Fold changes in the cecal metabolites are shown in the volcano plots (Figure 8A). Zymosterol and 2, 8-dihydroxyquinoline (2, 8-DHQ) are commonly found in both FPC vs. CD and FPC + inulin vs. FPC plots. Zymosterol, the precursor of cholesterol, was increased in FPC diet-fed mice but was reduced by inulin intake. In contrast, 2, 8-DHQ was markedly reduced in FPC diet-fed mice, and inulin supplementation increased it (Figure 8A). Additionally, glucose 6-phosphate, fructose 6-phosphate, galactose 6-phosphate, xylose, and lyxose had reduced concentrations in FPC diet-fed mice (Figure 8A). 3-Hydroxyphenylacetic acid, a metabolite of the flavonoid rutin which protects against glucose intolerance and obesity, was decreased due to FPC diet intake. In contrast, tocopherols (β, γ, δ) and digalacturonic acid were increased by FPC diet intake (Figure 8A). Supplementation of inulin increased trans-4-hydroxyproline, β-sitosterol, isothreonic acid, and adenine (Figure 8A).

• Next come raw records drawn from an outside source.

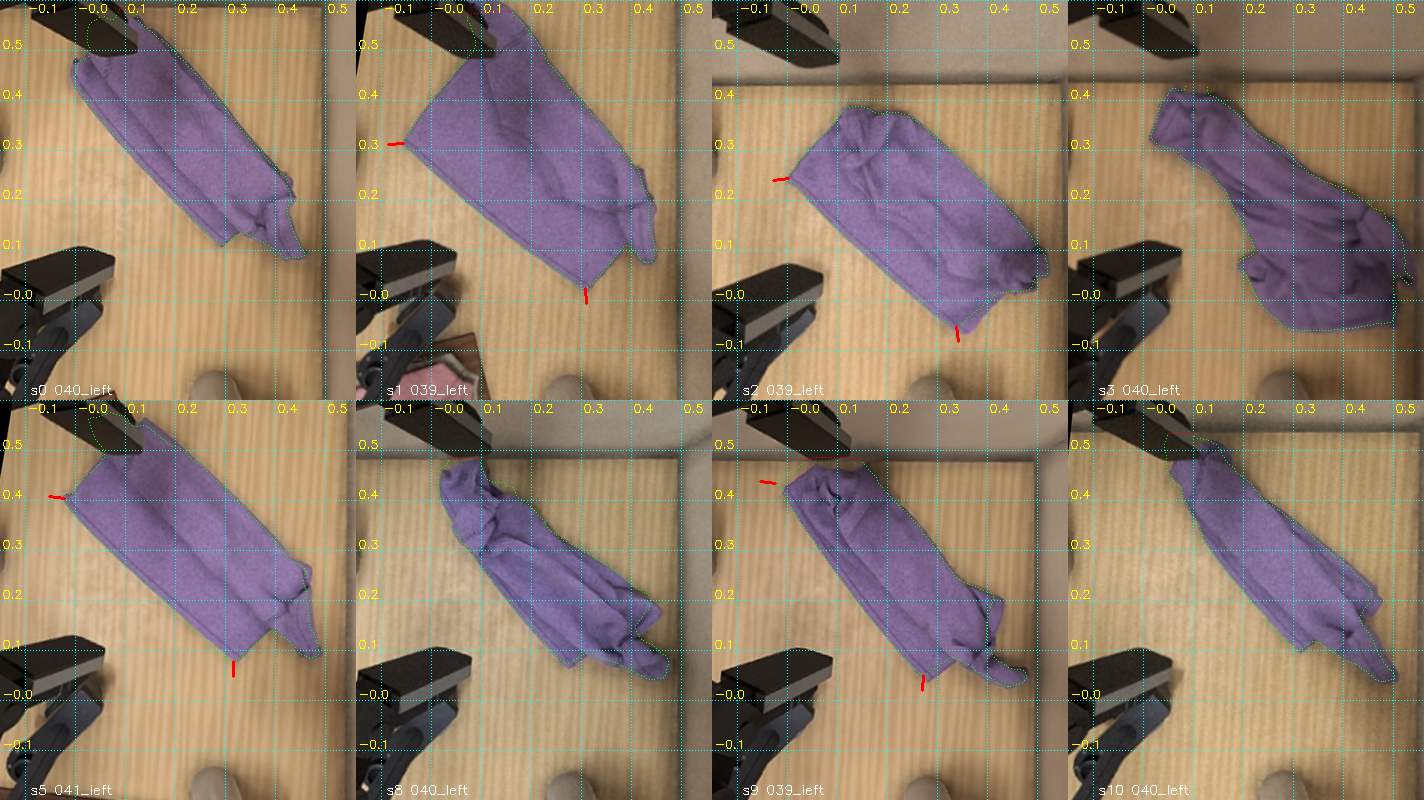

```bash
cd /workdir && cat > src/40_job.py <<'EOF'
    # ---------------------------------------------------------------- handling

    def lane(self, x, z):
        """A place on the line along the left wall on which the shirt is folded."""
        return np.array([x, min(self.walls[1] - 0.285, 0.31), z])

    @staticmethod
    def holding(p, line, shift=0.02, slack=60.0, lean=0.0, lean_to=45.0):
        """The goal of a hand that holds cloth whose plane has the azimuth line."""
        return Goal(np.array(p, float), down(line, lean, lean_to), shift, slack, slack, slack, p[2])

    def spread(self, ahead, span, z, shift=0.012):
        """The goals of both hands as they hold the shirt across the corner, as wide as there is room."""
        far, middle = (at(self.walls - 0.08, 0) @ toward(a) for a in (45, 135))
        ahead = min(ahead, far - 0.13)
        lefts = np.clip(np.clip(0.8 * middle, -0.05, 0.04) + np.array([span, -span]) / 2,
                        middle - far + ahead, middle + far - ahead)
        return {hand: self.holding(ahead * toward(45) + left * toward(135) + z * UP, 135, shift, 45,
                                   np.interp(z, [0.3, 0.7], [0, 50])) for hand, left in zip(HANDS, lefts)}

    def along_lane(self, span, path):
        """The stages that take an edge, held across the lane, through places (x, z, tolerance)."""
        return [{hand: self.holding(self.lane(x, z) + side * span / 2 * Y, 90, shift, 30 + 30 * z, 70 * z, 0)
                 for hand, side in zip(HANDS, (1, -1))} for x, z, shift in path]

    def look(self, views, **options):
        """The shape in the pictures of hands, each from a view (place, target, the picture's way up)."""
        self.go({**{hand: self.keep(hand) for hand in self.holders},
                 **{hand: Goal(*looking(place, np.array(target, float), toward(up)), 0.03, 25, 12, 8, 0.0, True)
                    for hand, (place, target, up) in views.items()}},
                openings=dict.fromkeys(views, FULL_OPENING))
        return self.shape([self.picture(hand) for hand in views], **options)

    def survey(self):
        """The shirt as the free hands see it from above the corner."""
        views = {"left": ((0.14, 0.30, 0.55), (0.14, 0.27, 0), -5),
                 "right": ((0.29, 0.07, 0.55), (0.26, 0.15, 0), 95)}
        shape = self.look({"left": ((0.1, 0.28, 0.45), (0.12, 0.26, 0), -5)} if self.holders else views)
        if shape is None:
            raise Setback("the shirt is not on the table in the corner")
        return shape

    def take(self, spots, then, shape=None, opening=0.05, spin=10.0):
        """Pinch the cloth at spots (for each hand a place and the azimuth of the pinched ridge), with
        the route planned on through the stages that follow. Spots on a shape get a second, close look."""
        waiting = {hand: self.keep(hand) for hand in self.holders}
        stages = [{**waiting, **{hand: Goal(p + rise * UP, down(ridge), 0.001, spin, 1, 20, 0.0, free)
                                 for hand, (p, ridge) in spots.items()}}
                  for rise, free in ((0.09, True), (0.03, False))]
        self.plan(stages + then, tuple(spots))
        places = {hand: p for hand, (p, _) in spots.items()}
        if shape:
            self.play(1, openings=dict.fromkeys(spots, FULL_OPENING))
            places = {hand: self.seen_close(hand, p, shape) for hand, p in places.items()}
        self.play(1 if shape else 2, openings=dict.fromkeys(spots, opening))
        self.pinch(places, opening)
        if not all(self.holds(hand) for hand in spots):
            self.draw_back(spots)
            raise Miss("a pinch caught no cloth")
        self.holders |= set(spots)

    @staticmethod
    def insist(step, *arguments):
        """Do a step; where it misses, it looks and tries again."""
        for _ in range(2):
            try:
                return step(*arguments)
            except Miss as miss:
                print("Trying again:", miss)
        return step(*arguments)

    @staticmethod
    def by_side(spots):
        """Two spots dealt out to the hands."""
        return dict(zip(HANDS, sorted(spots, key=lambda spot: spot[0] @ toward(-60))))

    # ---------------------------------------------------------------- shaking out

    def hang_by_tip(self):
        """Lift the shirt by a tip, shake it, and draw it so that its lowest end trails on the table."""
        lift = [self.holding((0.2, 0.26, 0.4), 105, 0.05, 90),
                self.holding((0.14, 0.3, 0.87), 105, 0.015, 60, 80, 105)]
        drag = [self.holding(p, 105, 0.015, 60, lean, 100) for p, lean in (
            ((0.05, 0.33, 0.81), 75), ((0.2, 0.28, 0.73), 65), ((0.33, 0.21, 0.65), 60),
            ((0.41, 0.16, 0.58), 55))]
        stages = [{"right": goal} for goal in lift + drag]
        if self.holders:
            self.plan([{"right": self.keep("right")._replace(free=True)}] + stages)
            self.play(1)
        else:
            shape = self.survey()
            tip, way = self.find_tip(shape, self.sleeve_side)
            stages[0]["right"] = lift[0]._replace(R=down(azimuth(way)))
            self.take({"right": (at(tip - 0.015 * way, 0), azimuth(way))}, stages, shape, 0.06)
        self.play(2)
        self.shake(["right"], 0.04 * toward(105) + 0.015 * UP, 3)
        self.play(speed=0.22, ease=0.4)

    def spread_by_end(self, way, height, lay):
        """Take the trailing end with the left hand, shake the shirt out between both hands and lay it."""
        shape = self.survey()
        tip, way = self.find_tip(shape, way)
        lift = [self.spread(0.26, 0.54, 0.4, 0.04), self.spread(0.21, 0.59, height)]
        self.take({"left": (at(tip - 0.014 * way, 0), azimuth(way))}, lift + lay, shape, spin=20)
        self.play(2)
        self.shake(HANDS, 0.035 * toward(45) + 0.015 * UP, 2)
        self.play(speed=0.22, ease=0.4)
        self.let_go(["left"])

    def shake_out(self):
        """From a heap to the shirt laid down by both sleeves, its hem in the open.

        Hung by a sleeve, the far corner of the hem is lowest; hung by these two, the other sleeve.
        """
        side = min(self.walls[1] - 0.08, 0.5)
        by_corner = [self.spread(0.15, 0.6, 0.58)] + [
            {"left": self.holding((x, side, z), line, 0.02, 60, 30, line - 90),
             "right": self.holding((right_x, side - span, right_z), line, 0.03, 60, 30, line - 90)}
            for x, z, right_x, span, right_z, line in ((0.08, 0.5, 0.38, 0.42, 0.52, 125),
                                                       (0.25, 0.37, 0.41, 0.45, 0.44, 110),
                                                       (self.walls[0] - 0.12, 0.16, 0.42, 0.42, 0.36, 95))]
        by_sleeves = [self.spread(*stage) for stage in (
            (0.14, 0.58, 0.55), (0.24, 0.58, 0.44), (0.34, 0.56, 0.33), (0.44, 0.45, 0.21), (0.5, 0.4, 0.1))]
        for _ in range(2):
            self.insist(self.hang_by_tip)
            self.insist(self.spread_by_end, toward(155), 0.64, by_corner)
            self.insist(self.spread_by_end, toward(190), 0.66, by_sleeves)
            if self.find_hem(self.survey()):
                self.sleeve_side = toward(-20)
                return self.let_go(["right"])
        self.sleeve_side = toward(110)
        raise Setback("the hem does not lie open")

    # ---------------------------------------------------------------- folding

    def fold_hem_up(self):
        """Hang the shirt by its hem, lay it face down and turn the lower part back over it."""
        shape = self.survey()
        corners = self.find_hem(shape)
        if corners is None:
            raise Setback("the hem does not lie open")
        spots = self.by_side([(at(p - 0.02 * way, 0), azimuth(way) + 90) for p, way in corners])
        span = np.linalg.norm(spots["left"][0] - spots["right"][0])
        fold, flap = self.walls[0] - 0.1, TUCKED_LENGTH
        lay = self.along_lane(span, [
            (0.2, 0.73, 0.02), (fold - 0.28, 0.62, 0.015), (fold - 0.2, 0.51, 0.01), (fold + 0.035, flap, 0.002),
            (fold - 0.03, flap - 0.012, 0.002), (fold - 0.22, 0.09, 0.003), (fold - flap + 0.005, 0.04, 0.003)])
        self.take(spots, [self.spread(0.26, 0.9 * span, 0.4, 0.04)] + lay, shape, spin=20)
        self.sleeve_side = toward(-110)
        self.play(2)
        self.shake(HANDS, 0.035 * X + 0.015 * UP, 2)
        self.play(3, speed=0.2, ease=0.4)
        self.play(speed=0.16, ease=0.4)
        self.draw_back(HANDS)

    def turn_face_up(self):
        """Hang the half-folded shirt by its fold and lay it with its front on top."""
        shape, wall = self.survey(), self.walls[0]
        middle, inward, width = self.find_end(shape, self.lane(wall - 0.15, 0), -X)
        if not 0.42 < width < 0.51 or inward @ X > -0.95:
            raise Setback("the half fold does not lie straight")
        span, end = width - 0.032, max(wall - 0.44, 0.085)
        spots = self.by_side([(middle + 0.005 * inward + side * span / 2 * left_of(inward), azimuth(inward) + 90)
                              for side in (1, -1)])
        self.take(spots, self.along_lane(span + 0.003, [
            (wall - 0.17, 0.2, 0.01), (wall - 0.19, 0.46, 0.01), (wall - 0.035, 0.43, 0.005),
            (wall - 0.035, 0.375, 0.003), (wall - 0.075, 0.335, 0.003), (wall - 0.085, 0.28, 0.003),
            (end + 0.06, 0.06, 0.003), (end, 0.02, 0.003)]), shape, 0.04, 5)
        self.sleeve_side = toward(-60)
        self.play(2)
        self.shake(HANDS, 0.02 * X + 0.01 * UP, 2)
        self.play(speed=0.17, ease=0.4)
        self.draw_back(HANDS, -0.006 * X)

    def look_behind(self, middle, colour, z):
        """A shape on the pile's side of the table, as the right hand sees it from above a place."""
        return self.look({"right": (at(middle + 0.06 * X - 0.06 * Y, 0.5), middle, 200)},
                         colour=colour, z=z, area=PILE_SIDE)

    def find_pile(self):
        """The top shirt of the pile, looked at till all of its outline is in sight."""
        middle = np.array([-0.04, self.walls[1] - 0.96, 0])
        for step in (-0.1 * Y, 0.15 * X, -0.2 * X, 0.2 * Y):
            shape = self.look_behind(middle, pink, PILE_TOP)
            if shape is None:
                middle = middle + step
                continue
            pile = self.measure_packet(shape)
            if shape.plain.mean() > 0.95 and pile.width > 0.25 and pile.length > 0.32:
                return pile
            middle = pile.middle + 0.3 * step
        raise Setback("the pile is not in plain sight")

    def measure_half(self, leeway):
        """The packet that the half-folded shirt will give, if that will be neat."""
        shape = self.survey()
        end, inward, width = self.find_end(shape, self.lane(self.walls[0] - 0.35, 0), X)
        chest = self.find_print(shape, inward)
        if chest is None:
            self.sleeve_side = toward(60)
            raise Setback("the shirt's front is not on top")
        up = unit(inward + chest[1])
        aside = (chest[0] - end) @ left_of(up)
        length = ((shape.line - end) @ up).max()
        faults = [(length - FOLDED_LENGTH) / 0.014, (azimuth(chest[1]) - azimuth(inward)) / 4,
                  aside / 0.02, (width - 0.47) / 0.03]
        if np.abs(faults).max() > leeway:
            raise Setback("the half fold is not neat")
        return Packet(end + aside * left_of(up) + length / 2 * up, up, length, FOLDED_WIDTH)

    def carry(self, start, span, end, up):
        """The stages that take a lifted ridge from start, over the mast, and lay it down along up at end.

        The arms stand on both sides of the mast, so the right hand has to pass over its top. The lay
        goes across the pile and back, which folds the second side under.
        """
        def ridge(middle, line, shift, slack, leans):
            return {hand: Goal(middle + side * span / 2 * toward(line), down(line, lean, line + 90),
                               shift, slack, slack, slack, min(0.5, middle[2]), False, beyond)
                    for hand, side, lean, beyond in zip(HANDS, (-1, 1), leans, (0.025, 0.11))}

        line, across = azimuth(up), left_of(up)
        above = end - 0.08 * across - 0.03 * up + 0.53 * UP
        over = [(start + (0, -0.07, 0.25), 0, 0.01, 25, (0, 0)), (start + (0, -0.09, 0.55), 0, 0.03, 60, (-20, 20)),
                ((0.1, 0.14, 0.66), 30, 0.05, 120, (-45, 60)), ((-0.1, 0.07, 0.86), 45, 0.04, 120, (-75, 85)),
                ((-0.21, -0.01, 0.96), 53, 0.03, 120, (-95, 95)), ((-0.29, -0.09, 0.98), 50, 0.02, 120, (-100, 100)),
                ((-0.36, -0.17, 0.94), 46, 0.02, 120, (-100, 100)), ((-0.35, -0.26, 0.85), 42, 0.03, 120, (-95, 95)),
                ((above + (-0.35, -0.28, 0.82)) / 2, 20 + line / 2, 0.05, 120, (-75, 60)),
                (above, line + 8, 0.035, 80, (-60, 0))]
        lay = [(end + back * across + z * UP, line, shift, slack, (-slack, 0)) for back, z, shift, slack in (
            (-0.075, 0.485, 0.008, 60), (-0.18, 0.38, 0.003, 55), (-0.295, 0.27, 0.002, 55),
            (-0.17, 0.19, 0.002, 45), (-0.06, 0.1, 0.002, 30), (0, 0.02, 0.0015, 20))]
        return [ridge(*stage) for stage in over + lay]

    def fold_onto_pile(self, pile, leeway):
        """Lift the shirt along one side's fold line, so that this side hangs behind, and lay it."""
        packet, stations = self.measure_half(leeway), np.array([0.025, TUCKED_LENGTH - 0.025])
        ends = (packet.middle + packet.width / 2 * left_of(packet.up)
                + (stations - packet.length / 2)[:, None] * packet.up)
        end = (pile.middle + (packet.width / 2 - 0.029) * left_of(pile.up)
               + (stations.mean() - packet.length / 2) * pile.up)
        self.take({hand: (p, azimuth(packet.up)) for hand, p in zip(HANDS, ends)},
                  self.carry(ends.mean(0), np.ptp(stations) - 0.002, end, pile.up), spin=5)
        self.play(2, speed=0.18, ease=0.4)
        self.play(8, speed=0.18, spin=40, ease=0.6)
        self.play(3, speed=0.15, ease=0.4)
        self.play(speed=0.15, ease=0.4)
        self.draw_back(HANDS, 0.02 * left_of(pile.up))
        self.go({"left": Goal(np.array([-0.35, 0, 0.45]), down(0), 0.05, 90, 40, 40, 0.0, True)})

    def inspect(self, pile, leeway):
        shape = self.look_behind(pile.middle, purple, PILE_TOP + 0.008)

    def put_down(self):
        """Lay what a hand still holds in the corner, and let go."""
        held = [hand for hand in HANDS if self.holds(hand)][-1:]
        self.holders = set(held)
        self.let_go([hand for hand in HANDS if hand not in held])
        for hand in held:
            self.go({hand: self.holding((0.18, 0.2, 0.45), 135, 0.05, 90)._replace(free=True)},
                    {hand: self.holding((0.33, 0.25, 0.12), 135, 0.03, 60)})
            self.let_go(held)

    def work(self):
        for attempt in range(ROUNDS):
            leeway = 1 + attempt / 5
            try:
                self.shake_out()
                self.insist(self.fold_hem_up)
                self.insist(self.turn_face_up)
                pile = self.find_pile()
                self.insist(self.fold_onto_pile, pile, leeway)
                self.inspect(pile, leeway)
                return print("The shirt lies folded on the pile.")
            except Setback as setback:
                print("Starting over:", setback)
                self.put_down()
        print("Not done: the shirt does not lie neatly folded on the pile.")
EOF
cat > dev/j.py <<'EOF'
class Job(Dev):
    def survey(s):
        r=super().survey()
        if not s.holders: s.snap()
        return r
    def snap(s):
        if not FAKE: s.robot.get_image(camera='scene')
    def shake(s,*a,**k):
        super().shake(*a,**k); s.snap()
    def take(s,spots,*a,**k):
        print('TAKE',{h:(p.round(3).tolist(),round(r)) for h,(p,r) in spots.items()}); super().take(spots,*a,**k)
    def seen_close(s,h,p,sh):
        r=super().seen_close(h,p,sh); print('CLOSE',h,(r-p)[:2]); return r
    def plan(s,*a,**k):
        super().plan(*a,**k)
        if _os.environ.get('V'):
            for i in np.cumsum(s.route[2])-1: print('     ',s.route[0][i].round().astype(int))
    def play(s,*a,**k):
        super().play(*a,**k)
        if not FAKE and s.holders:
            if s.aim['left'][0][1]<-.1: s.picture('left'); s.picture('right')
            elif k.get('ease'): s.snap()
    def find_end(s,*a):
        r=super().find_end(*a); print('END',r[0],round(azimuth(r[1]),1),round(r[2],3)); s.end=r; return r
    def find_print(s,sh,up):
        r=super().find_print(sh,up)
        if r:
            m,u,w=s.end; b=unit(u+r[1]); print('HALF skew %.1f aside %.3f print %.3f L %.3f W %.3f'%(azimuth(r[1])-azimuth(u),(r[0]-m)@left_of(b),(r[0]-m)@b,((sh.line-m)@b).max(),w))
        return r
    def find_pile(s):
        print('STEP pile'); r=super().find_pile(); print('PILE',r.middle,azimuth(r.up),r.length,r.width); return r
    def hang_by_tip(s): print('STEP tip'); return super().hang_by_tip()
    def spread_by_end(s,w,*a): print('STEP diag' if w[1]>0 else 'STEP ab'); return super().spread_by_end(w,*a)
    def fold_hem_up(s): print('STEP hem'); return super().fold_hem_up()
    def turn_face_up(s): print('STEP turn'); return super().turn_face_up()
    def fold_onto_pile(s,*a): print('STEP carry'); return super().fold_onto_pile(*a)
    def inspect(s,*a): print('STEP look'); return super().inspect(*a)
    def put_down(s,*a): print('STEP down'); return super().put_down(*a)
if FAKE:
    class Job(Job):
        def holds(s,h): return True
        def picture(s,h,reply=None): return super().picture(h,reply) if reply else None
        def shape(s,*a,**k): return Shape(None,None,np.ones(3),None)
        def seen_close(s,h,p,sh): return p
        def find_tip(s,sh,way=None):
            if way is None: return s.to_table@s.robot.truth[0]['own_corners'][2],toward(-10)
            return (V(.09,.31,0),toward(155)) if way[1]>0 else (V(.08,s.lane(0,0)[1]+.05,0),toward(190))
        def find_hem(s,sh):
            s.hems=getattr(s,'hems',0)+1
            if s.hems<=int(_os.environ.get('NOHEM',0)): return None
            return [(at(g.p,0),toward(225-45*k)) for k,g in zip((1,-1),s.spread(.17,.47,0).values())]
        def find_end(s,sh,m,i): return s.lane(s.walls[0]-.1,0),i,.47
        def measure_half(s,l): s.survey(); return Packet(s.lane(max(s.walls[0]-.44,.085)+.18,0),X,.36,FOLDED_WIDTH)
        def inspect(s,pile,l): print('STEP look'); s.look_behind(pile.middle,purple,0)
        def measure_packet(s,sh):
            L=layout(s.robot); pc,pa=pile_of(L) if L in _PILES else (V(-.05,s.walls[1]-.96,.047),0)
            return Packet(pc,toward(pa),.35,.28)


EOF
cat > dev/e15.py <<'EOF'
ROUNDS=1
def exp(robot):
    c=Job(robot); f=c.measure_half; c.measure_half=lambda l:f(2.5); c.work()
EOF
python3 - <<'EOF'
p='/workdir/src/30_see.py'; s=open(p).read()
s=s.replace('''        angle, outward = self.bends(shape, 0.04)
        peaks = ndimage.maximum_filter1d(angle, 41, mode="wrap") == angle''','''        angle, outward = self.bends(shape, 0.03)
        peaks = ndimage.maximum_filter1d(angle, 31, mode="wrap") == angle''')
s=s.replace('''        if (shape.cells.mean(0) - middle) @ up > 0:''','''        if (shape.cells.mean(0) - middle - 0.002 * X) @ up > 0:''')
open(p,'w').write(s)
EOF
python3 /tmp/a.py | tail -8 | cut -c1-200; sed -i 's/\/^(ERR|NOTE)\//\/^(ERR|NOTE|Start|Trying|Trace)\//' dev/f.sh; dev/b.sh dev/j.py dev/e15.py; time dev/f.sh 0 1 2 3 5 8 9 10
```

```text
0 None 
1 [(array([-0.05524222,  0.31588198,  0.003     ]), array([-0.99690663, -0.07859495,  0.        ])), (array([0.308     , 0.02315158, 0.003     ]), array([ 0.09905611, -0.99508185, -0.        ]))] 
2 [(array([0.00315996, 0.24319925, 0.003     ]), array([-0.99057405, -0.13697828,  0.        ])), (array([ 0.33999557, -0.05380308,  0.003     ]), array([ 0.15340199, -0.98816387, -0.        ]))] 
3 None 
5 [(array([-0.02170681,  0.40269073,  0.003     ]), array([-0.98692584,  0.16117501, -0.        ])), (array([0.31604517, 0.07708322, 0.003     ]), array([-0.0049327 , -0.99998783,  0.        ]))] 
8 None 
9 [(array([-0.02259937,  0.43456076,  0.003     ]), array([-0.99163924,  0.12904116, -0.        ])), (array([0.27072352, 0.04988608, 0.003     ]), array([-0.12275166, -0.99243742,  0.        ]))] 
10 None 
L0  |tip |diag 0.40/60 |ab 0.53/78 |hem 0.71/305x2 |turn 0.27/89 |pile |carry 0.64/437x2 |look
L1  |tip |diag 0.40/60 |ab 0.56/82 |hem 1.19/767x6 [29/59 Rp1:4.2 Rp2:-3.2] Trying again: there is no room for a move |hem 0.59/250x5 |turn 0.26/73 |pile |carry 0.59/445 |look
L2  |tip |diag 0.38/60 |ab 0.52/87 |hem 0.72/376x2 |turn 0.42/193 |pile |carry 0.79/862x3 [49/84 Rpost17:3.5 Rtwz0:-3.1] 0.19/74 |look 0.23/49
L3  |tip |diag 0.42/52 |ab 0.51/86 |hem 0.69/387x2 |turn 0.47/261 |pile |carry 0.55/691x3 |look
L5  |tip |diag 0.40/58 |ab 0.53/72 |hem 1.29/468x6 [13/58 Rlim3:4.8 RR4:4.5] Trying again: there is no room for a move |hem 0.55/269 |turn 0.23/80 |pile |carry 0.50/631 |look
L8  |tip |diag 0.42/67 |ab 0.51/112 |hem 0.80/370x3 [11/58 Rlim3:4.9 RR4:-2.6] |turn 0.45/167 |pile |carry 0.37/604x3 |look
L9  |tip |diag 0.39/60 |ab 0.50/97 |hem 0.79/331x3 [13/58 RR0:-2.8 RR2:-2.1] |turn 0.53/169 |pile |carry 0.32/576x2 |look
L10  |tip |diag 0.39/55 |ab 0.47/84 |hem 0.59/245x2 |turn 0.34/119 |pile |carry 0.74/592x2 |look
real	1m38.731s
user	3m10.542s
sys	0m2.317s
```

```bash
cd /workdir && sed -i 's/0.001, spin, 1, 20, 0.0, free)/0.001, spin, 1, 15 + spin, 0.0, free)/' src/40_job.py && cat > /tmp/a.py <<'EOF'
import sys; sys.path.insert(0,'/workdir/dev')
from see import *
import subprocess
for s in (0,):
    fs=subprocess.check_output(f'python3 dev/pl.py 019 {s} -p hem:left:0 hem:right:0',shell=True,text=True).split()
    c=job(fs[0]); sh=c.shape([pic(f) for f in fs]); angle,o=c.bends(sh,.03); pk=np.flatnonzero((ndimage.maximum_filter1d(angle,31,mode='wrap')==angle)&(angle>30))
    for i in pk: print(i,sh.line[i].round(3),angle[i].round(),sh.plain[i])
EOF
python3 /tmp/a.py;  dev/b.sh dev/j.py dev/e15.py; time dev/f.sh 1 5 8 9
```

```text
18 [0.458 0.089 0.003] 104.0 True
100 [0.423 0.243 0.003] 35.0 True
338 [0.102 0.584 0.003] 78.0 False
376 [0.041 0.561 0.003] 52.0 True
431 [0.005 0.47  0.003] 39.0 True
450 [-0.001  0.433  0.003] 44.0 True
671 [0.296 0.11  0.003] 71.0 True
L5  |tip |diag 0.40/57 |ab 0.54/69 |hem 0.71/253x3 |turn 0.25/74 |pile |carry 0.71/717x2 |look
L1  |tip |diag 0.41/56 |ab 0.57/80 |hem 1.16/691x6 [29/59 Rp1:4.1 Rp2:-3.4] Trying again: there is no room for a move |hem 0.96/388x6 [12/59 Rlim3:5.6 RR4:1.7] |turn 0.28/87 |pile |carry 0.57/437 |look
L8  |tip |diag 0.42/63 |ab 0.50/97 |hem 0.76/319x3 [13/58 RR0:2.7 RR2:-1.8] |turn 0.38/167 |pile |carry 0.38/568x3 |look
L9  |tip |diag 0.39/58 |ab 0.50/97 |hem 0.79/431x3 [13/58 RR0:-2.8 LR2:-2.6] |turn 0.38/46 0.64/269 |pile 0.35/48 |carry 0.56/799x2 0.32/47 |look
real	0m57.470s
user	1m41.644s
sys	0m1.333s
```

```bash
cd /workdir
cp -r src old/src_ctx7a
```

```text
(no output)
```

Chemical similarity enrichment analysis shows that FPC diet-fed mice had reduced hexose phosphates, purine nucleosides, pyrimidinones, and sugar alcohols, which were increased by inulin supplementation (Figure 8B). In contrast, cholestanes, a cholesterol metabolite, was increased in FPC diet-fed mice, and inulin supplementation reduced it (Figure 8B). In addition, butyrate, a major SCFA produced by fermentation of inulin, was decreased by FPC diet intake and increased by inulin supplementation (Figure 8B).
The relationships between metabolites and the gut microbiota
Among the 273 identified metabolites, 104 had significant changes in their scaled intensity due to FPC diet intake or inulin supplementation. These metabolites and 59 bacterial genera found in the mouse cecum were subjected to Spearman’s correlation analysis (Figure 9).
Genus Allobaculum, which was increased in FPC diet-fed mice, was positively associated with cholesterol and zymosterol, but negatively correlated with sugar alcohols (xylose, and lyxose); glycolysis pathway metabolites (glucose-6-phosphate and fructose-6-phosphate); and pinitol, which has a role in regulating insulin function (Figure 9). In addition, genus Holdemanella was positively correlated with the scaled intensity of cecum fatty acids stearic acid and palmitic acid as well as fatty acid byproduct monostearin (Figure 9). Genus Barnesiella, Coprobacter, Clostridium XIVa, and Butyrivibrio, which are negatively correlated with tocopherol, zymosterol, and monostearin, had increased abundances in inulin-fed mice (Figure 9). Moreover, Lactobacillus and Eisenbergiella genus, which also increased due to inulin supplementation, were negatively associated with cholesterol, zymosterol, and fatty acids D-erythrosphingosine, palmitic acid, stearic acid, as well as arachidonic acid (Figure 9). These fatty acids are clustered together and positively associated with the bacteria that were enriched in FPC diet-fed mice (Figure 9).